Shake Shack: Downward Reversion Could Be Ahead

Shake Shack (SHAK) operates a chain restaurant model that sells a range of popular fast foods.

The company has more than a hundred licensed outlets spanning across the United States and abroad. I am bearish on the stock.


Shake Shack CEO Randy Garutti himself claimed that the company is facing an uphill battle going into 2022, with rising input costs and uncertainty about cCOVID-19 policies causing potential wobbles.

According to Garutti, the COVID-19 pandemic policies pose a cyclical problem as workers are demanding significantly higher wages than they did pre-pandemic.

This could be problematic for a company that’s striving towards a cost-leadership strategy, especially if one considers its substantial “in-store” sales reliance.
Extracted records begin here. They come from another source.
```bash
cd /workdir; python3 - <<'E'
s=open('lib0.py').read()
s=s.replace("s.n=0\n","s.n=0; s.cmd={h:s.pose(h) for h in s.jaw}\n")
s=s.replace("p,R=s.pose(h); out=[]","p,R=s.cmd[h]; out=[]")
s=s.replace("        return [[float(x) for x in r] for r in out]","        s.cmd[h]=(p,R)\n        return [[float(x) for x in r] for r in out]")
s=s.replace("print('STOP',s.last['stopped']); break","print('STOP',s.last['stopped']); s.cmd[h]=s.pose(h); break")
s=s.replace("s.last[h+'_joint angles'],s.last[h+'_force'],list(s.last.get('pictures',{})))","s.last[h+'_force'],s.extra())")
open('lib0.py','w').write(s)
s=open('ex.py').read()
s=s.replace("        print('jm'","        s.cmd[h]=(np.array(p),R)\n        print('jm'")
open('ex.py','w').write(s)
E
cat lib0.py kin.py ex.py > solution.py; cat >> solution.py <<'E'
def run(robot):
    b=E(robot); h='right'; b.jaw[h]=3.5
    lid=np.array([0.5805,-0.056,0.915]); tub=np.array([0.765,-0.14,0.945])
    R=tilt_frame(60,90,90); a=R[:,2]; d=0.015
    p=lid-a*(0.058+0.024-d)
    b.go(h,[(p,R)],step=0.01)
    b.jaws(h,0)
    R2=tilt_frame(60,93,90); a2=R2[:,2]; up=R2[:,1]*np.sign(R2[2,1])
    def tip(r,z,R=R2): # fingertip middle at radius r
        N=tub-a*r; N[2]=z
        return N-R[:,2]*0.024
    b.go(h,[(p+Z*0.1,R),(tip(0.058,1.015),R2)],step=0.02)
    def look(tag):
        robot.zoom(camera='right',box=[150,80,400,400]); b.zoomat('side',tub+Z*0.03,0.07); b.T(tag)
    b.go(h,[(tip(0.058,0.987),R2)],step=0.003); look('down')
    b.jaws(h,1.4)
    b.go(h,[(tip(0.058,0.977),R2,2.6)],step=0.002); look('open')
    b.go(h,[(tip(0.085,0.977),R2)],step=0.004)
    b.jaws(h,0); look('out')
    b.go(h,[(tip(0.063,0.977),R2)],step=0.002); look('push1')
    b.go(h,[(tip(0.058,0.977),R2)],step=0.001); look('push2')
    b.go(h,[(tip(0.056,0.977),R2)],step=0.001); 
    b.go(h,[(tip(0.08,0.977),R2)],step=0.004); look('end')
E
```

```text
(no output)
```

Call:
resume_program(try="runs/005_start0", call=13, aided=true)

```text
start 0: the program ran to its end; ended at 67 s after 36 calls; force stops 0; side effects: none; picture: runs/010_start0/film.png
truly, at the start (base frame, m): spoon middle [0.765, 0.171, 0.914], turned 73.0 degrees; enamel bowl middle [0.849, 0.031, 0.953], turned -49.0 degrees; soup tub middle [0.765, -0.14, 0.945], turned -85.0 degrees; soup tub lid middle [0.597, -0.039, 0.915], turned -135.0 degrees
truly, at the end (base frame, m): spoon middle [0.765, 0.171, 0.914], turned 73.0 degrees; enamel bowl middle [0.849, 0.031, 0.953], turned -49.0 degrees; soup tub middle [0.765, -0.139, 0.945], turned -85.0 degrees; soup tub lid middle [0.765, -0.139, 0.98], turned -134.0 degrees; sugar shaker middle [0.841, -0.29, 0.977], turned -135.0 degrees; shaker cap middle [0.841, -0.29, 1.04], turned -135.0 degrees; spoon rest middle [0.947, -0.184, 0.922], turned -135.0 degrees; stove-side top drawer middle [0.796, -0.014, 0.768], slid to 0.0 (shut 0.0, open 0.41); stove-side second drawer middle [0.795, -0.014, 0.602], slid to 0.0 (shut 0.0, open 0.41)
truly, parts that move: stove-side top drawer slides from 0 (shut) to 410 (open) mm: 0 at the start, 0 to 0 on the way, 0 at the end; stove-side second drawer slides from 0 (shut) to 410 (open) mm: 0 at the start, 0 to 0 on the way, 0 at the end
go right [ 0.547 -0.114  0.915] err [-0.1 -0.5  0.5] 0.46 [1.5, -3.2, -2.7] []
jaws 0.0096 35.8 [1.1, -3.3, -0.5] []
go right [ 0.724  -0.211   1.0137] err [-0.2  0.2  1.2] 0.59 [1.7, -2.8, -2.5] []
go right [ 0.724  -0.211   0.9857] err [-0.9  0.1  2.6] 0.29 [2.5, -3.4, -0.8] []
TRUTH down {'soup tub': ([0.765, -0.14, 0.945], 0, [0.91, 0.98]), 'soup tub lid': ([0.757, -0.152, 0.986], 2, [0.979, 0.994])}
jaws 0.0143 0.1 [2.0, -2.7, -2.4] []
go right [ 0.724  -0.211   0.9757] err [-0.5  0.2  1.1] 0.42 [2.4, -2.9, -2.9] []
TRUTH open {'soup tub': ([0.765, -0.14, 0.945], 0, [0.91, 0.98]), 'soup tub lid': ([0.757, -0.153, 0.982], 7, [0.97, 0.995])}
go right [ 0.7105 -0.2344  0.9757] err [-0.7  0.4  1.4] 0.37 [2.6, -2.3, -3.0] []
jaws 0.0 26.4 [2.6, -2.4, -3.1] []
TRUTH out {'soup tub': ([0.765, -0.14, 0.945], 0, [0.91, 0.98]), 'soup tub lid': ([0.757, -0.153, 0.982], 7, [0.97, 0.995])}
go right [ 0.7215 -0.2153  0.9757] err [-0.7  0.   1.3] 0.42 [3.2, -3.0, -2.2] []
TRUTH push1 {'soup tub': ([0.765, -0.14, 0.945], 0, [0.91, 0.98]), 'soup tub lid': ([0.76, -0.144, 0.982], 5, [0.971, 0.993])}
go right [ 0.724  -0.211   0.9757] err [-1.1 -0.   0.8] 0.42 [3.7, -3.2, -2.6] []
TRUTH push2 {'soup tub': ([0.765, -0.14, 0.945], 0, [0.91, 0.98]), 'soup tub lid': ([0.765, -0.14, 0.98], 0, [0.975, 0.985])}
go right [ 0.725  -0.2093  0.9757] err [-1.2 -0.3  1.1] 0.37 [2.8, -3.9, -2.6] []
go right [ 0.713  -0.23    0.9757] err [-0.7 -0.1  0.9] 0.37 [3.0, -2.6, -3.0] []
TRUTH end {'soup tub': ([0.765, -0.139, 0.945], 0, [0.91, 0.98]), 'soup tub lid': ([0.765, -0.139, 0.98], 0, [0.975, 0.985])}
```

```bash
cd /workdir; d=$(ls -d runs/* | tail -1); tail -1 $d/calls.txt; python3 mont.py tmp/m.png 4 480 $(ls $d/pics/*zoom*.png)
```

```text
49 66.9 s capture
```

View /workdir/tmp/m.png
It has to be considered that the economy moves in cycles, meaning that workers’ wage demands are likely transitory. I had a look at Shake Shack’s EBITDA growth of 120.17% and thought to myself that wage demands alone shouldn’t be a life-changing event for the company, but it could still pose short-term threats to stock valuation.

Valuation Issues

The prevalent valuation concern stems from the stock’s forecasted price-to-book value versus its current price-to-book value. If you look at the current figure, you’ll see that it’s actually level with its five-year average, which may mislead most investors.

It’s only when you consider the divergence between the return on equity (ROE) and the required rate of return that you’ll notice the arbitrage.

Shake Shack’s ROE is projected to decrease by 63% over the next year, and its cost of capital has increased by 1.54 since 2020; these data points play a role in book value because the general rule is that higher ROE growth and reduced cost of capital increase a company’s book value, and Shake Shack’s inputs are currently trending the other way around.

Furthermore, the stock’s price-to-sales ratio is already overvalued by 6.17% relative to its five-year average, but again it’s only when we consider the forward-looking metrics when the concerns arise.

Shake Shack’s forward revenue growth forecast of 17.46% is 28.92% lower than its five-year average, and by combining this with the mentioned increase in the cost of capital, we’re looking at a significantly overvalued stock.

Wall Street’s Take

Turning to Wall Street, Shake Shack has a Hold consensus rating, based on four Buys, 11 Holds, and two Sells assigned in the past three months. The average Shake Shack price target of $88.13 implies 20.6% upside potential.


Although Shake Shack’s income statement growth is impressive, the market has gotten ahead of itself, and the stock is overpriced. I think we’ll see downward mean reversion for the stock this year amid a slight market correction within “wage sensitive companies” category.